Een Franse Revolutie?

H.L. Wesseling

Sinds ze op 21 januari 1793 het hoofd van hun koning hebben afgehakt, hebben de Fransen nooit meer goed geweten wat ze met de staatsinrichting van hun land aanmoesten. In principe waren er slechts twee mogelijkheden, republiek of monarchie, maar daarbinnen waren er weer verschillende varianten: koninkrijk of keizerrijk, reactionaire of liberale monarchie, presidentiële of parlementaire republiek. Frankrijk heeft ze allemaal afgewerkt, en dat in nog geen eeuw tijd.

Met het hoofd van de koning viel ook het koningschap in de mand van afgewezen staatsvormen. Frankrijk werd een republiek, maar die werd na een staatsgreep van generaal Napoleon Bonaparte op 9 november (oftewel 18 Brumaire in de nieuwe telling) 1799 omgezet in een consulaat en in 1804 in een keizerrijk, uiteraard met Napoleon zelf als keizer. Na diens verbanning naar Elba in 1814, en zeker na de verloren Slag bij Waterloo en het vertrek van de Corsicaan naar Sint-Helena in 1815 keerden de Bourbons terug op de troon. De dynastie van het oude Huis Bourbon ging echter al snel ten onder in de Juli-revolutie van 1830. In haar plaats kwam er toen een liberale monarchie onder Louis-Philippe, de ‘Burgerkoning’ die stamde uit het Huis Bourbon-Orléans. Na nog weer een andere revolutie in 1848 werd Frankrijk weer een republiek, maar ook die werd na een staatsgreep door een andere Napoleon, Lodewijk Napoleon – een neef van de grote, kleine keizer –, in 1852 omgezet in een keizerrijk, uiteraard ook dit keer met hem zelf als keizer. Zijn regime ging ten onder in de Frans-Duitse oorlog van 1870-1871. Daarna werd Frankrijk een republiek en nu voorgoed (nu ja, tot heden). En dit was niet omdat de meerderheid van de Fransen voor een republiek was, maar omdat de monarchisten onderling te sterk verdeeld waren.

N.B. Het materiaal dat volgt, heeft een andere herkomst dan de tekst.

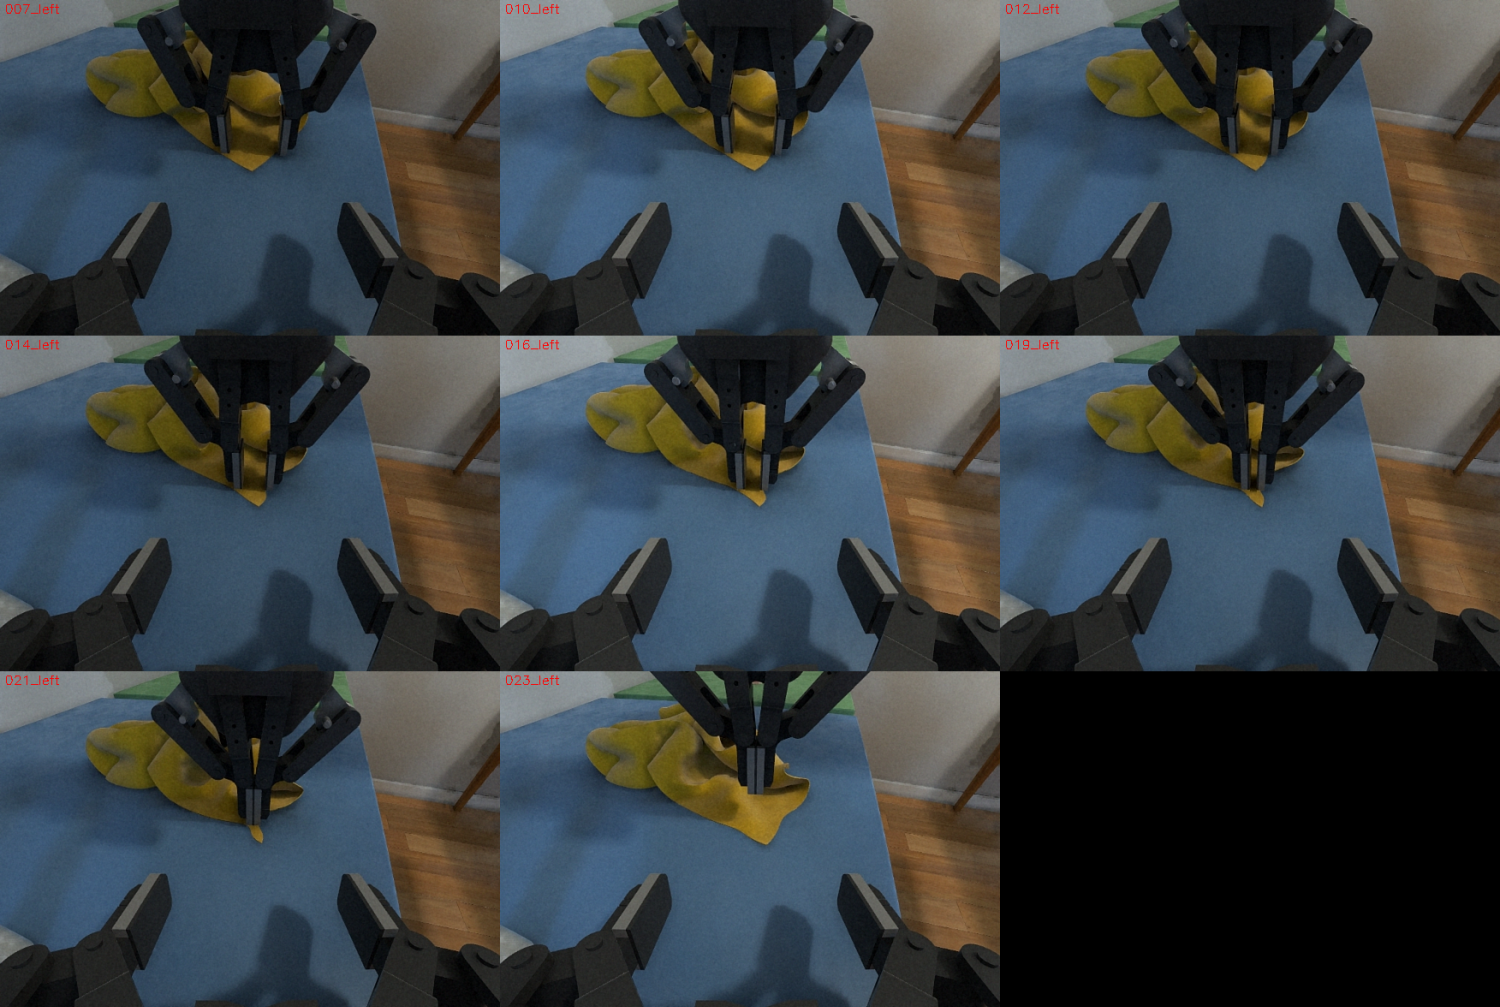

Over een grondwet konden de Fransen het trouwens niet eens worden en dus werd de staatsinrichting geregeld in zogenoemde ‘constitutionele wetten’, die bij gewone meerderheid in de Assemblée nationale (de Nationale Vergadering, een Lagerhuis van 577 afgevaardigden) konden worden aangenomen. Zo was het mogelijk dat op 30 januari 1875 het amendement-Wallon, waarin aan het woord ‘president’ de woorden ‘van de Republiek’ werden toegevoegd, met één stem meerderheid werd aanvaard. Dit stelsel, de Derde Republiek, met zoveel tegenzin aanvaard, is het meest duurzame uit de moderne Franse geschiedenis gebleken. Het heeft het uitgehouden tot de Duitse inval in mei 1940, om na de bevrijding onder een andere naam (de Vierde Republiek) terug te keren.

In principe was het systeem gebaseerd op een machtsevenwicht tussen een president met ruime bevoegdheden en een via algemeen kiesrecht gekozen Assemblée nationale, maar na een conflict in 1879 tussen Kamer en president, dat de laatste verloor, heeft de president nooit meer geprobeerd zijn wil door te zetten. Het presidentschap was voortaan vooral een ceremoniële functie. De macht lag bij de Nationale Vergadering. De regering was niet meer dan een dagelijks bestuur, dat door de Kamer geregeld naar huis werd gestuurd. Tussen 1879 en 1940 waren er 91 kabinetten. Deze ministeriële instabiliteit was het belangrijkste kenmerk van de Derde Republiek, maar, hoe onbestendig ook, het stelsel hield stand. In Duitsland kwam Hitler aan de macht, in Italië Mussolini, in Spanje Franco. Alle belangrijke buurlanden werden fascistische dictaturen, maar Frankrijk bleef een democratie, met de gekozen Nationale Vergadering van afgevaardigden als centrum van de macht.